“In questi casi non resta per pregare, almeno se sei credente. E io lo sono. Ho pregato davanti al corpicino della neonata annegata”. Il dottore Francesco D’Arca, responsabile del poliambulatorio di Lampedusa, è stremato. Come i colleghi che hanno condiviso con lui il flusso inarrestabile degli sbarchi. Come tutti quelli che si sono trovati nella trincea. E hanno cercato di svuotare il secchiello del dolore con mani cariche di umanità.

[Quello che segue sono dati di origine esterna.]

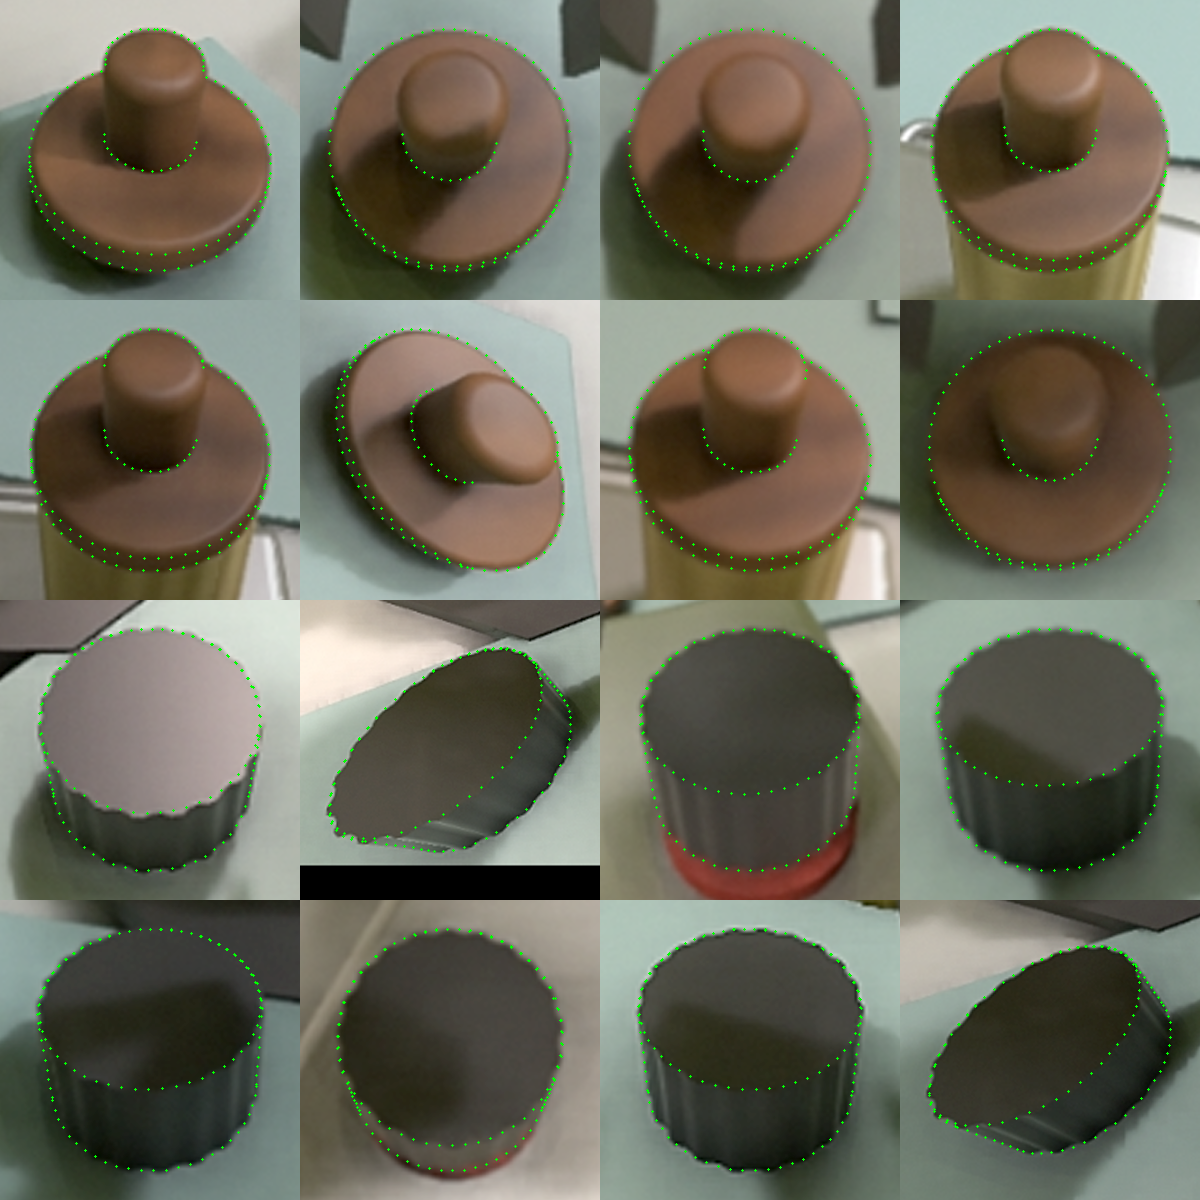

Chi vive laggiù, nelle ore più drammatiche, affronta le sue giornate alla stregua di una missione difficilissima. E come potrai dimenticare, anche se indossi un camice bianco e fai il tuo lavoro, una bambina che è partita da una speranza cucita da altri, alla stregua di un vestito colorato, per approdare alla sua morte?
“Sono stato io a compiere l’ispezione sanitaria sul cadavere della piccola annegata – spiega il dottore D’Arca –. Una creaturina di cinque mesi, una femminuccia, lo dico con molto affetto. Ne ho viste purtroppo tante di situazioni così, di bambini morti, di tragedie. Vieni colpito ogni volta, come se facessero parte della tua famiglia. Qui tutti si sono dati da fare, al massimo, senza lamentele, senza defezioni, nell’isola. Ho visto un grandissimo impegno nelle forze dell’ordine e nei semplici cittadini. Nessuno si è tirato indietro. A noi del poliambulatorio spetta il triage, la prima accoglienza sul molto Favaloro. Ieri, sul molo, non si poteva quasi camminare”.
Sono attimi di relativa calma, in questo giovedì mattina, dopo l’onda di piena dei corpi, dei morti e dei vivi. “Vedremo nelle prossime ore – dice Francesco, il medico -. Le ultime cinquantasei ore sono state le più pesanti che abbiamo vissuto, per la contemporaneità degli sbarchi. Per fortuna, siamo strutturati. Ieri, c’è stato un parto…”. Un vita che nasce, per una vita che muore. Ma non funziona così. Il sorriso di un bambino che viene al mondo nella tempesta è una benedizione che non anestetizza il dolore.